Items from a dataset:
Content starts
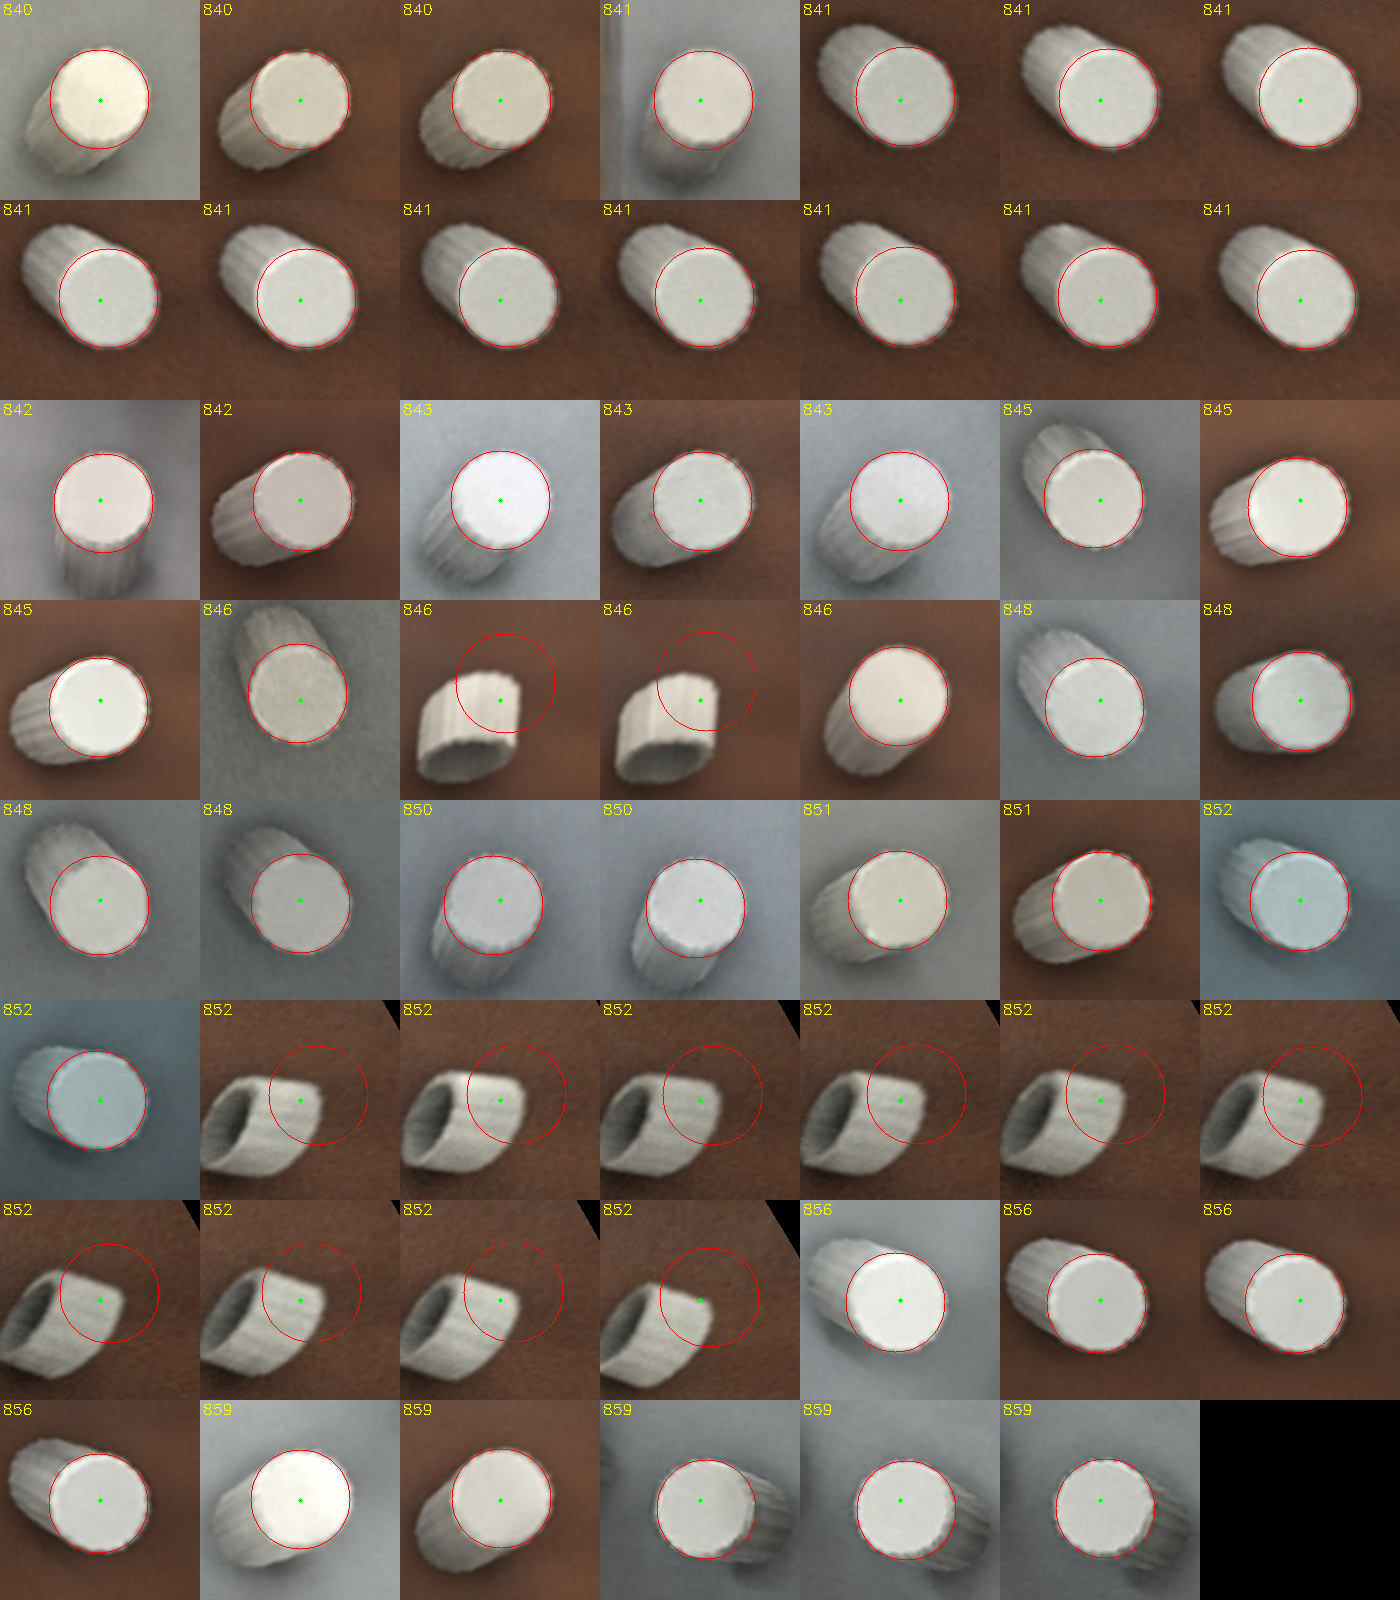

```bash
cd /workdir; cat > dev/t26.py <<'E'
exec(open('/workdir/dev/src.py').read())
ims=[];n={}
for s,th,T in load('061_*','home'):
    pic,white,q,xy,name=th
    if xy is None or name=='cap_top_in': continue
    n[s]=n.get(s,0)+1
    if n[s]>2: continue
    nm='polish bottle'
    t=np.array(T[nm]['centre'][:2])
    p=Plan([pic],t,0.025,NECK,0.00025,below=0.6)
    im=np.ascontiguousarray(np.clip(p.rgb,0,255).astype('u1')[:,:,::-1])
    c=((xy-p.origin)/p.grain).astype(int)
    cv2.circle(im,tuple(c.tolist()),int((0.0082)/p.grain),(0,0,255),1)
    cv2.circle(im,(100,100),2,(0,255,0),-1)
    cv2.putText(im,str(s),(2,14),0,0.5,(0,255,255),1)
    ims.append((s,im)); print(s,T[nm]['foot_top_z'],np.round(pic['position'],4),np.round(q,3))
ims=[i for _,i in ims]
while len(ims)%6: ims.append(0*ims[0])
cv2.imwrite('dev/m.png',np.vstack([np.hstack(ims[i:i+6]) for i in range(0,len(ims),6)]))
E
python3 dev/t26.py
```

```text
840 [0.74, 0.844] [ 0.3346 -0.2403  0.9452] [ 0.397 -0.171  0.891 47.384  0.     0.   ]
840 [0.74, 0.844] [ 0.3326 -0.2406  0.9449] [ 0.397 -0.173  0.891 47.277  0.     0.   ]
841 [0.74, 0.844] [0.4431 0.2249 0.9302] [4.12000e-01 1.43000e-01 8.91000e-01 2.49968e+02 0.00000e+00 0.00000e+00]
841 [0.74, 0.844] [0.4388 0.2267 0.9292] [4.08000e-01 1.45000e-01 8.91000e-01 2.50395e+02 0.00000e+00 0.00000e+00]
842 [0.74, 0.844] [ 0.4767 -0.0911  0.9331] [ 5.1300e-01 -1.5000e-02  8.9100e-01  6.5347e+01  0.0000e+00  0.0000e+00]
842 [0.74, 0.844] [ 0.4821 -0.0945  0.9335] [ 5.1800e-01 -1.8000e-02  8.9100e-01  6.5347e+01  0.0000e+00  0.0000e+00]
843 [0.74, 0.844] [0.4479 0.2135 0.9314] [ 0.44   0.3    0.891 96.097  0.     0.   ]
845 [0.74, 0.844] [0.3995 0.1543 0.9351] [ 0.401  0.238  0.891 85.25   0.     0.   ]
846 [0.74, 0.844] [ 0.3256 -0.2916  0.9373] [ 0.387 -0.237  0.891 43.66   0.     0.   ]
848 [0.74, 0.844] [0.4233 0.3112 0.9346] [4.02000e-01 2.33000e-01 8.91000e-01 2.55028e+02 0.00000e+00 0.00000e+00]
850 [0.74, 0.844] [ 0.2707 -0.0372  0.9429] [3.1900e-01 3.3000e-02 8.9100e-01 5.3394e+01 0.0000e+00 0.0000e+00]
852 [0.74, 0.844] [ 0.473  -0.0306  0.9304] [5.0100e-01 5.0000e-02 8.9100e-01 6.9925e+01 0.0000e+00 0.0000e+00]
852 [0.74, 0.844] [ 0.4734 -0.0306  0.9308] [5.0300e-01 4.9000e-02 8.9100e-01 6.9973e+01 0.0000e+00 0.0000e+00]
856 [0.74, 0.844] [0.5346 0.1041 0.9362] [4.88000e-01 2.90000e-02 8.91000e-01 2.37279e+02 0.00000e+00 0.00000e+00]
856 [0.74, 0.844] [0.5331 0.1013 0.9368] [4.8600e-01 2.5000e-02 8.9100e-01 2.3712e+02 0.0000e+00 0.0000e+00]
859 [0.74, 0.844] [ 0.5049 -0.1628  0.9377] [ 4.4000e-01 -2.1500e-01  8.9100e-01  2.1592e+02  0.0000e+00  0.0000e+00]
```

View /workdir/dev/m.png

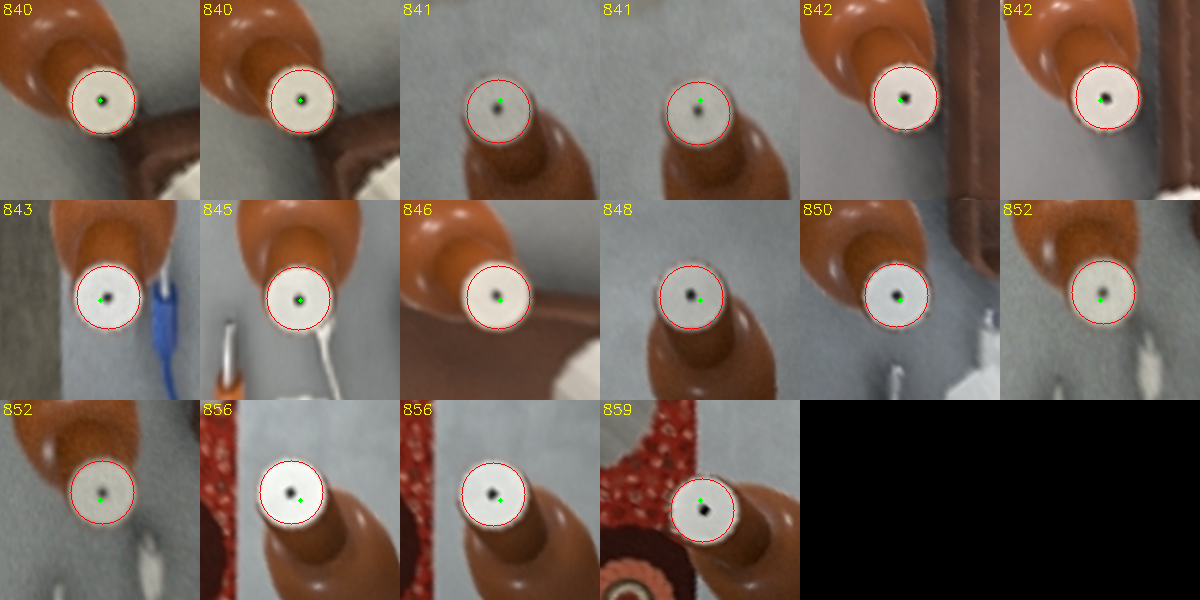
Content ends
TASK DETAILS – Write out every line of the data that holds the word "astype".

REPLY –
    im=np.ascontiguousarray(np.clip(p.rgb,0,255).astype('u1')[:,:,::-1])
    c=((xy-p.origin)/p.grain).astype(int)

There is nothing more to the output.